A defect in indoleamine 2,3-dioxygenase 1 (IDO1), which is responsible for immunoregulatory tryptophan catabolism, impairs development of immune tolerance to autoantigens in NOD mice, a model for human autoimmune type 1 diabetes (T1D). Whether IDO1 function is also defective in T1D is still unknown. We investigated IDO1 function in sera and peripheral blood mononuclear cells (PBMCs) from children with T1D and matched controls. These children were further included in a discovery study to identify SNPs in IDO1 that might modify the risk of T1D. T1D in children was characterized by a remarkable defect in IDO1 function. A common haplotype, associated with dysfunctional IDO1, increased the risk of developing T1D in the discovery and also confirmation studies. In T1D patients sharing such a common IDO1 haplotype, incubation of PBMCs in vitro with tocilizumab (TCZ) - an IL-6 receptor blocker - would, however, rescue IDO1 activity. In an experimental setting with diabetic NOD mice, TCZ was found to restore normoglycemia via IDO1-dependent mechanisms. Thus, functional SNPs of IDO1 are associated with defective tryptophan catabolism in human T1D, and maneuvers aimed at restoring IDO1 function would be therapeutically effective in at least a subgroup of T1D pediatric patients.

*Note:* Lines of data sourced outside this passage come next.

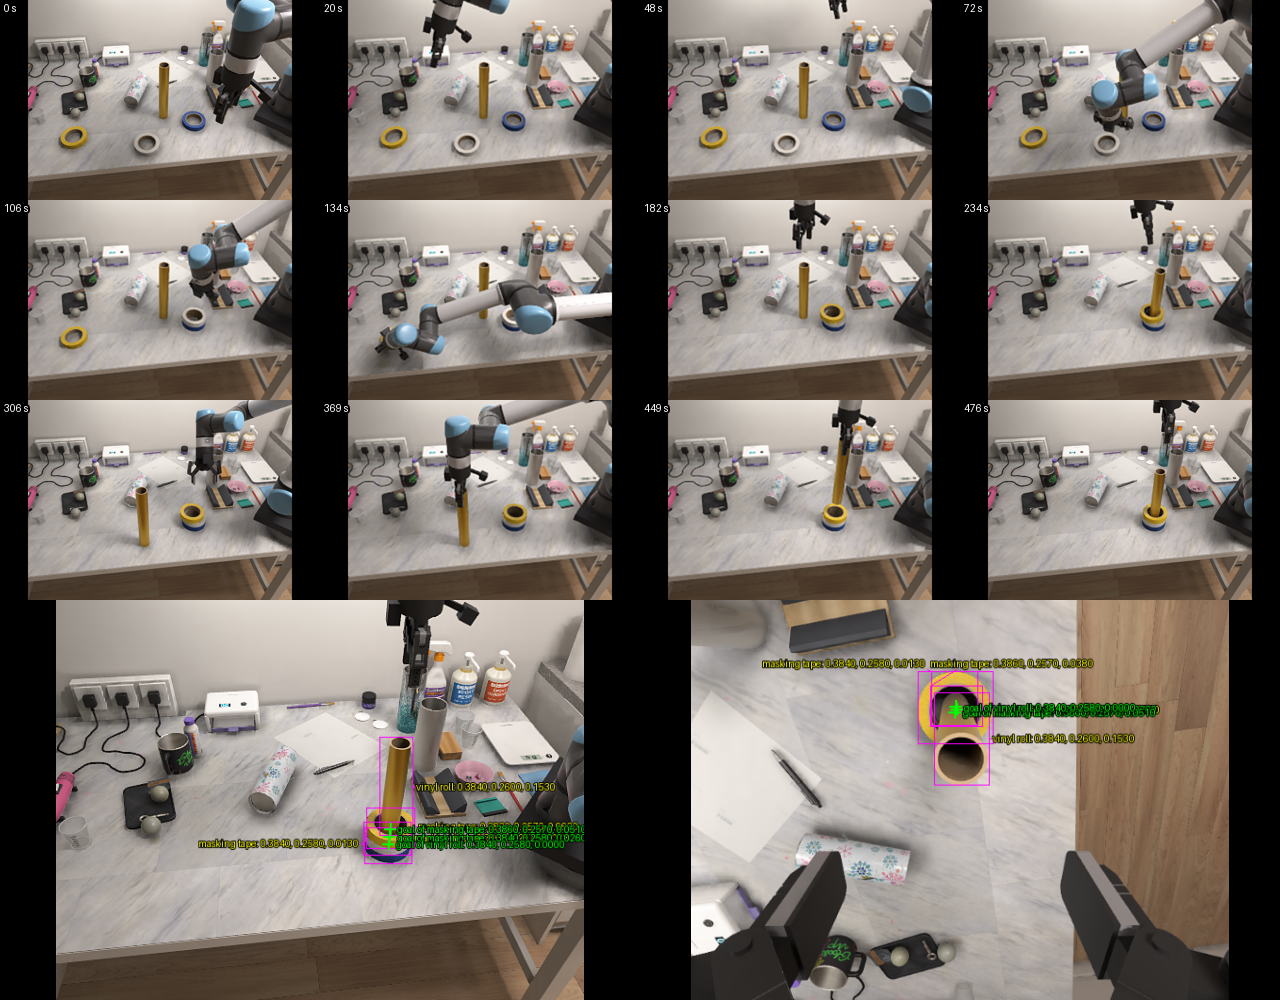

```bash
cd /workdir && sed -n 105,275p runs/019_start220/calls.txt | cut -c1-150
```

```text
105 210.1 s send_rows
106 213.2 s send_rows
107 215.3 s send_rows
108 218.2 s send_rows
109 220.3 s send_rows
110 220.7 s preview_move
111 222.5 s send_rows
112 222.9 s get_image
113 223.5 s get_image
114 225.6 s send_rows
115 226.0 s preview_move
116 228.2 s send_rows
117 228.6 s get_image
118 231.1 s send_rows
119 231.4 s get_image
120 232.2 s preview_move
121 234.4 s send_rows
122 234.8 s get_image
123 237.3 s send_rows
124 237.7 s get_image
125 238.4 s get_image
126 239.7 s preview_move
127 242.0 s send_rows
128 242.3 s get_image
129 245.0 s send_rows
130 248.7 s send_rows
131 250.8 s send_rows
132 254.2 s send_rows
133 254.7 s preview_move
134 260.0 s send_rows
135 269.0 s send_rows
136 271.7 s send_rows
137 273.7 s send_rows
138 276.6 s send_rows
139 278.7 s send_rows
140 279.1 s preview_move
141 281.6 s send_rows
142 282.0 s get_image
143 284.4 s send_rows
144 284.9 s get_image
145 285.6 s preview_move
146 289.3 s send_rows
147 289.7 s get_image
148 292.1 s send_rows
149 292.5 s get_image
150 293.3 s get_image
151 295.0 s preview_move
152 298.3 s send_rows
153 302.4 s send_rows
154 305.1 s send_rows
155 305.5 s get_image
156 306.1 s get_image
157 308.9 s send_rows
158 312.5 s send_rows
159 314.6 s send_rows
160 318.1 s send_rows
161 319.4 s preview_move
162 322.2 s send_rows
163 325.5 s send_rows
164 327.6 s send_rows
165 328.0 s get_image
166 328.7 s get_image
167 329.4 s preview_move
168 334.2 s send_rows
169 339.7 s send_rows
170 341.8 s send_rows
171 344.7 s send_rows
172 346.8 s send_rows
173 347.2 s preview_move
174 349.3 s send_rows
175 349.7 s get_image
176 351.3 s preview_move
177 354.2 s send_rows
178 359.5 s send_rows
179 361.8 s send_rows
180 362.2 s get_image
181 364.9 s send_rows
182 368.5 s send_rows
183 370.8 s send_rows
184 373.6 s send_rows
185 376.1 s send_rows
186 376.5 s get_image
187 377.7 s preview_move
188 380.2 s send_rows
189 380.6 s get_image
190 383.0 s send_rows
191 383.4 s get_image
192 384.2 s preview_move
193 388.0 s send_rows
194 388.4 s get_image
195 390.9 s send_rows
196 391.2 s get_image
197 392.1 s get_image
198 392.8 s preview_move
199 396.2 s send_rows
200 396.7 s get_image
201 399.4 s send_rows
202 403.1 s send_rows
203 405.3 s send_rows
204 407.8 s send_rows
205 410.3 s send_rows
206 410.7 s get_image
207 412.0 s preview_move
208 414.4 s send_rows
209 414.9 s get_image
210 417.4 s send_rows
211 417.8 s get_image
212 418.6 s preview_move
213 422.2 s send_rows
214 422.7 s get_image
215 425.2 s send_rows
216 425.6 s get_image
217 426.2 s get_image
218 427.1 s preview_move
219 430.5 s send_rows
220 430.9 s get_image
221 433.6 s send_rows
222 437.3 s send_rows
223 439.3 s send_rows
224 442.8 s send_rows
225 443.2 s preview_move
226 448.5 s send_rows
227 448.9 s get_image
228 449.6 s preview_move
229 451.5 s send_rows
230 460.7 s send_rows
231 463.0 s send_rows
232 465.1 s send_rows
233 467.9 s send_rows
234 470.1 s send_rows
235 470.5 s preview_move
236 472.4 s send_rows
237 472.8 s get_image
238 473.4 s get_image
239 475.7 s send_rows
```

Fragment-based approach to identify IDO1 inhibitor building blocks

Indoleamine 2,3-dioxygenase 1 (IDO1) is attracting a great deal of interest as drug target in immune-oncology being highly expressed in cancer cells and participating to the tumor immune-editing process. Although several classes of IDO1 inhibitors have been reported in literature and patent applications, only few compounds have proved optimal pharmacological profile in preclinical studies to be advanced in clinical trials. Accordingly, the quest for novel structural classes of IDO1 inhibitors is still open. In this paper, we report a fragment-based screening campaign that combines Water-LOGSY NMR experiments and microscale thermophoresis approach to identify fragments that may be helpful for the development of novel IDO1 inhibitors as therapeutic agents in immune-oncology disorders.